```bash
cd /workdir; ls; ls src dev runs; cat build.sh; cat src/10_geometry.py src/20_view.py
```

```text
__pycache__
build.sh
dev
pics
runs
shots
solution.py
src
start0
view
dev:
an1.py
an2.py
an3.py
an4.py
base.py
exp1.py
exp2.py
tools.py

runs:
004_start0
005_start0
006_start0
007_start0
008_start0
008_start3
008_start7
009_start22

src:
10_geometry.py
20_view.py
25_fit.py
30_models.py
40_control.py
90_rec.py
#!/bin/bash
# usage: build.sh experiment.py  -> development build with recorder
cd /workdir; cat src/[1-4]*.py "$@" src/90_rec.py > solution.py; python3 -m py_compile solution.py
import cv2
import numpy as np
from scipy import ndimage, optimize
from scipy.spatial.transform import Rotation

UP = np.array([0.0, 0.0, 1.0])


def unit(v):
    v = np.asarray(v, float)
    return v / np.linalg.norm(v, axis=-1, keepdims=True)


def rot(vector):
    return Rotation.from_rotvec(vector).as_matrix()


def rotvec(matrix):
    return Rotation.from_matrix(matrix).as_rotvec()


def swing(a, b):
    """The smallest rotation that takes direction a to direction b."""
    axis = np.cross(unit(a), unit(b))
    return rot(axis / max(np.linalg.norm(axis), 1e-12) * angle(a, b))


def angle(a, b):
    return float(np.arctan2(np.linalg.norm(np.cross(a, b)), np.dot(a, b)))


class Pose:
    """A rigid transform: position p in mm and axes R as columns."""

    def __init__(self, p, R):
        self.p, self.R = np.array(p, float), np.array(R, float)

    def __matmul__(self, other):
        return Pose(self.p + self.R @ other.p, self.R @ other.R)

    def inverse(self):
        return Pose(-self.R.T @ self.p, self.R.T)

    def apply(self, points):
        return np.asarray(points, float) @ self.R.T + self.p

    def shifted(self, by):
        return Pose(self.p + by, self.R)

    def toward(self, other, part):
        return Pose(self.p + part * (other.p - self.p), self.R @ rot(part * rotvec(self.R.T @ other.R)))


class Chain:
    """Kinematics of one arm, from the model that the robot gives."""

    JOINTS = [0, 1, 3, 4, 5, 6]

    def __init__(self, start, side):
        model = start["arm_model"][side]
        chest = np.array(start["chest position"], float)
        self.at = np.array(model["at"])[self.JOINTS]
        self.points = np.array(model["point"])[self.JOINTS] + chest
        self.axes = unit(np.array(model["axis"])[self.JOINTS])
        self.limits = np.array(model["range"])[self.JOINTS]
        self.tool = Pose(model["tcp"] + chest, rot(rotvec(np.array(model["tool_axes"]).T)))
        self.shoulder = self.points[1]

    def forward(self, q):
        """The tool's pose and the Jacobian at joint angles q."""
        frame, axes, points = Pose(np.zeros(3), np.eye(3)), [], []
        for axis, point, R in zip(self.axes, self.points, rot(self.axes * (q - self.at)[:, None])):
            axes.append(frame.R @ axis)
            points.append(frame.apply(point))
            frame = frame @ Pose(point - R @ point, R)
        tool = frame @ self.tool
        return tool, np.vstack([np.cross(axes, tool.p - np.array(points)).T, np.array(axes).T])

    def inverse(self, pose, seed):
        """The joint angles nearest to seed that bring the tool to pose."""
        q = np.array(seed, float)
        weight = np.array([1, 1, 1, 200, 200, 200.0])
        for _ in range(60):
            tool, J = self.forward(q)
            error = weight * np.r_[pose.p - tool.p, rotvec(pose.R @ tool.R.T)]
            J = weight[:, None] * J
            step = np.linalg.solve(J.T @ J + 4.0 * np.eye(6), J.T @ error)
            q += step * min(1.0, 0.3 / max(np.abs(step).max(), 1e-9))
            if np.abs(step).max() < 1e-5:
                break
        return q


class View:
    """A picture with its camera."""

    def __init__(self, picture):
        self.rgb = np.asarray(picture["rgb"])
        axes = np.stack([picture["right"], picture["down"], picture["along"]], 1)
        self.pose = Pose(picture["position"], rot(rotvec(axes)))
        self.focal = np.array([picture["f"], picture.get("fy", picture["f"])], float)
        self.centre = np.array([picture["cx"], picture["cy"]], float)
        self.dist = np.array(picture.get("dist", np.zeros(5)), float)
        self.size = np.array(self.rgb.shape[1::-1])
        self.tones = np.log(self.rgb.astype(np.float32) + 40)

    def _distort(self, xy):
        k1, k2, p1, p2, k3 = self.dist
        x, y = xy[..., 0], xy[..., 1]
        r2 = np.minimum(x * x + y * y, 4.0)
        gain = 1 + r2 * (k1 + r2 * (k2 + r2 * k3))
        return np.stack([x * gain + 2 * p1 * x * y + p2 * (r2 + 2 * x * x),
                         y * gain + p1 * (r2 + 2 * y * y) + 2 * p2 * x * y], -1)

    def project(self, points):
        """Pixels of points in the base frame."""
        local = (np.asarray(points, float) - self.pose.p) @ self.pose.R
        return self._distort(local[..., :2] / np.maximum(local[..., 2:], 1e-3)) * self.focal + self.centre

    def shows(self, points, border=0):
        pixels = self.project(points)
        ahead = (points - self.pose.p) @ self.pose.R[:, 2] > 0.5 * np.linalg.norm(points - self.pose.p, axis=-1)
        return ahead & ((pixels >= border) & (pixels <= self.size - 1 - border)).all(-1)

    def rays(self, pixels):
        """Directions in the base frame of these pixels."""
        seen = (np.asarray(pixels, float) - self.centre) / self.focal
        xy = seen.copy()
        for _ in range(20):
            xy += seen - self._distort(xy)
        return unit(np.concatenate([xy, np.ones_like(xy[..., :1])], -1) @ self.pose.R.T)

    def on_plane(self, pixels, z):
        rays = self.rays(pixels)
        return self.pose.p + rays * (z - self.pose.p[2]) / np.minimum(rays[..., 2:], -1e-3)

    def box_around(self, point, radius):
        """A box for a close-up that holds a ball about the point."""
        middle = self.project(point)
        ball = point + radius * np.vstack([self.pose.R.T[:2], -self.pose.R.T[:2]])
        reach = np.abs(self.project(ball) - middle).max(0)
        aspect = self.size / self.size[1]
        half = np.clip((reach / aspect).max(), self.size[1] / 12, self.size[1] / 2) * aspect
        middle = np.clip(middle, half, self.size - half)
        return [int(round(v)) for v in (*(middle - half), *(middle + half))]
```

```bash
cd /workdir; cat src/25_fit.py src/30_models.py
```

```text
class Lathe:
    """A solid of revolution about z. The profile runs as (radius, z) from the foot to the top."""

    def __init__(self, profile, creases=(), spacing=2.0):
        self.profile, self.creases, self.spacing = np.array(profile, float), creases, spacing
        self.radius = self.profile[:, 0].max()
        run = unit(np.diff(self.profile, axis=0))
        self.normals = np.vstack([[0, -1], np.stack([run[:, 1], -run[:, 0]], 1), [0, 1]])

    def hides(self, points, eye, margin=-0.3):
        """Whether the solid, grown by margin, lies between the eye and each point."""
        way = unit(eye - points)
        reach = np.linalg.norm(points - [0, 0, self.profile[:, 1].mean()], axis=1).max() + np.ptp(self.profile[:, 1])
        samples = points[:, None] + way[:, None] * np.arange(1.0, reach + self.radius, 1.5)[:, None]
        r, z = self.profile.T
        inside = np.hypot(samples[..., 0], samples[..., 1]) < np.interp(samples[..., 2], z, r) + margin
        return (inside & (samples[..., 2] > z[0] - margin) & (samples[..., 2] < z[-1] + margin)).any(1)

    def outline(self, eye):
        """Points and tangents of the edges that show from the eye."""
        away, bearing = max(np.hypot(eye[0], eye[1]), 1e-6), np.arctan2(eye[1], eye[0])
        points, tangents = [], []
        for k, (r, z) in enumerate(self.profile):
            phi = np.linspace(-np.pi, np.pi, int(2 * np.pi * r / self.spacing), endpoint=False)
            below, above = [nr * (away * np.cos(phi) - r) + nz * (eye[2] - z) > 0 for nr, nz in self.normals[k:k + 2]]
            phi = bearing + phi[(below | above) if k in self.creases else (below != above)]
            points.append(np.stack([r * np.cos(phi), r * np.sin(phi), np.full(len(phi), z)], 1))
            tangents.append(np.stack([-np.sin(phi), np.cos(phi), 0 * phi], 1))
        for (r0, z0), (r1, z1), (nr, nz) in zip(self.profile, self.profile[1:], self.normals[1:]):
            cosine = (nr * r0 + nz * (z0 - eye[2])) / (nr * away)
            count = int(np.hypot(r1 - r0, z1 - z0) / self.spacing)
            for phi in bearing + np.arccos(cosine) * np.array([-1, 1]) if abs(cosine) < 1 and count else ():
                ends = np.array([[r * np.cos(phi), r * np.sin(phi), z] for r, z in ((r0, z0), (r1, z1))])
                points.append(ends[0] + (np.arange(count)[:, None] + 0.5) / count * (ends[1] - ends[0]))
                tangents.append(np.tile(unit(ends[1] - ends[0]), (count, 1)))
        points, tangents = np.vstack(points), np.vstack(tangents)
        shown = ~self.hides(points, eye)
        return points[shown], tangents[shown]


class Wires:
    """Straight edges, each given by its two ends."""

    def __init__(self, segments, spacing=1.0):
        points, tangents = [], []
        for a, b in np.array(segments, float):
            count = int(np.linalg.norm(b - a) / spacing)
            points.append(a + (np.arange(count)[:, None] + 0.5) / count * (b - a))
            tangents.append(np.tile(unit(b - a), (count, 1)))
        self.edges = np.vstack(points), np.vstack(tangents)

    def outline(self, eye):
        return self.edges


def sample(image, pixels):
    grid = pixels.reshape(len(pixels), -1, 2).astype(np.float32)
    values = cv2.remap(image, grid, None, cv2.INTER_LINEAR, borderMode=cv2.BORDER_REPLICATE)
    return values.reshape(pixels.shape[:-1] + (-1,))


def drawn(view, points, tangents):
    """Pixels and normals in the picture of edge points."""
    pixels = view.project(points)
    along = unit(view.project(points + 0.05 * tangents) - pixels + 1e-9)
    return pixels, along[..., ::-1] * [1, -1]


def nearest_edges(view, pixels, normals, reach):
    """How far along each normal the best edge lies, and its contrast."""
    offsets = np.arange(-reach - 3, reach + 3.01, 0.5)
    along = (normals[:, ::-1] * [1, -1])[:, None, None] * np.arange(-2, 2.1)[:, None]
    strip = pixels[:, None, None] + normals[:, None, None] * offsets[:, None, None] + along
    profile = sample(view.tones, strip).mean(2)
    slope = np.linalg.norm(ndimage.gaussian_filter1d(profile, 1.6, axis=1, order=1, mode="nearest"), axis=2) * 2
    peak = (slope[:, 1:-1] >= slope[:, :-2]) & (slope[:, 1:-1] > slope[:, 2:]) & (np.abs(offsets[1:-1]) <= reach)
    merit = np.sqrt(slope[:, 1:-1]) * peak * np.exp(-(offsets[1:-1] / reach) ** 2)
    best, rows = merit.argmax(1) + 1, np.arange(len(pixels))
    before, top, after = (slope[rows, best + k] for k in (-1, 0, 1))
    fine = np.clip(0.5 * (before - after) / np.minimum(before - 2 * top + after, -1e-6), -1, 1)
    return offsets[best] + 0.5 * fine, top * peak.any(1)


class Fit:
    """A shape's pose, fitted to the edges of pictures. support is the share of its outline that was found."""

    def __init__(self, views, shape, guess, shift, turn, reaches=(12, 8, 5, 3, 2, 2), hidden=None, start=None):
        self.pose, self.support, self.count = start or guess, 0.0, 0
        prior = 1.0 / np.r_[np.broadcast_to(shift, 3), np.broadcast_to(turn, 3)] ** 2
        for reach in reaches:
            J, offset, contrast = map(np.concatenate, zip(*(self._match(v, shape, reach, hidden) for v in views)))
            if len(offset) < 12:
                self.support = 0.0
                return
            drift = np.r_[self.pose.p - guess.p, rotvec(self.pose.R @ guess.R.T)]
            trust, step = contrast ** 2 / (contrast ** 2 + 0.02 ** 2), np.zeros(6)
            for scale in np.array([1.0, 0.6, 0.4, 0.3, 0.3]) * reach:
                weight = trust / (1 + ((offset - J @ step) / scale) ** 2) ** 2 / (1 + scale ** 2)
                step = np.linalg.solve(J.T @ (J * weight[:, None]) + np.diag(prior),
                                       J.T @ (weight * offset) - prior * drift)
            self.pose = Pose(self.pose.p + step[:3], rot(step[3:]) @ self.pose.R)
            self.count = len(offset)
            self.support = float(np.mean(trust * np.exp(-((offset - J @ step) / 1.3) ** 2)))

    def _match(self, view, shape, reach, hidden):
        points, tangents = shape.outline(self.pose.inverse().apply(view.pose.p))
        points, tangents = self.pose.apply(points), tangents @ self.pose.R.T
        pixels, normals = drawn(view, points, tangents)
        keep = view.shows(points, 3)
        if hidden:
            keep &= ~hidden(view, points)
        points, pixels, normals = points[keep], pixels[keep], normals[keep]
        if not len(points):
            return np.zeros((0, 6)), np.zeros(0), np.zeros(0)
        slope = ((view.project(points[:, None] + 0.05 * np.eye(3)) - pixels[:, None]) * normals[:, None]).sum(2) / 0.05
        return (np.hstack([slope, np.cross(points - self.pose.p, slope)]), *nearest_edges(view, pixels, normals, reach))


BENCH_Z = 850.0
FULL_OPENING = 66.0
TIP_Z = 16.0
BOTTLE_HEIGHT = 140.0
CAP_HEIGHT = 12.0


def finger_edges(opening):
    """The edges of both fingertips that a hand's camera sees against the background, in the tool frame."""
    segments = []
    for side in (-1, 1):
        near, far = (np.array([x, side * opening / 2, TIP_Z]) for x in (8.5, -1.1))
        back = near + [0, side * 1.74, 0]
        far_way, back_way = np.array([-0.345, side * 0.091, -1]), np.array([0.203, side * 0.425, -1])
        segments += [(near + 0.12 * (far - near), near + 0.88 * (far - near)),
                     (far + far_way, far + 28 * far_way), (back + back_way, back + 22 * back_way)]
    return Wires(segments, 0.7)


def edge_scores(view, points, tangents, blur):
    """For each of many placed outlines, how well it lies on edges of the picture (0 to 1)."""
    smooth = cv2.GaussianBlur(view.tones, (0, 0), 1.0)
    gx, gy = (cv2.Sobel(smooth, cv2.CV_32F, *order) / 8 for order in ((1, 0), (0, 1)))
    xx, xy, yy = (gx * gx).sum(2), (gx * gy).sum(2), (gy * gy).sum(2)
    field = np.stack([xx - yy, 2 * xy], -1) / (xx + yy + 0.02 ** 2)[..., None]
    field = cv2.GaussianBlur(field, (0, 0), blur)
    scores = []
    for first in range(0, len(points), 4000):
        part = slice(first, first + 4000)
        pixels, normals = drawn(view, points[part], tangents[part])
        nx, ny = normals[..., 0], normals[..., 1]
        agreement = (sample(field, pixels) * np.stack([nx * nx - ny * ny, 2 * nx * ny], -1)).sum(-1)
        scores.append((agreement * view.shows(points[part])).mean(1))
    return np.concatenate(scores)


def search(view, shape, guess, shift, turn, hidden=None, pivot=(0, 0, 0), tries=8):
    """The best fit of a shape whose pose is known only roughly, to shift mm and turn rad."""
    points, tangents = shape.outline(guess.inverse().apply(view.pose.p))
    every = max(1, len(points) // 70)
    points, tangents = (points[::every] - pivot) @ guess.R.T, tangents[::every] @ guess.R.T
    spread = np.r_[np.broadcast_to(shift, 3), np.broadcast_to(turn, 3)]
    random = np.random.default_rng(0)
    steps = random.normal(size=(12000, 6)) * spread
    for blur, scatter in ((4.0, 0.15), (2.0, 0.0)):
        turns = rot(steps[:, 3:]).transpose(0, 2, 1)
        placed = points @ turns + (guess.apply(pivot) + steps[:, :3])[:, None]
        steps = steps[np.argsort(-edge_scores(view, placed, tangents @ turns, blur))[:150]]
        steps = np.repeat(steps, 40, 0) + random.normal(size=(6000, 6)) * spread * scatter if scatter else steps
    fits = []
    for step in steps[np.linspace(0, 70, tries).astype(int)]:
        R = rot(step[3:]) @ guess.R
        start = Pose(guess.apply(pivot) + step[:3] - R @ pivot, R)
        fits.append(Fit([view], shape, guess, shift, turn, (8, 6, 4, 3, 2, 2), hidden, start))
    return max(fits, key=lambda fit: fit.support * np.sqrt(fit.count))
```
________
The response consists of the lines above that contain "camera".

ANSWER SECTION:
    """A picture with its camera."""
    """The edges of both fingertips that a hand's camera sees against the background, in the tool frame."""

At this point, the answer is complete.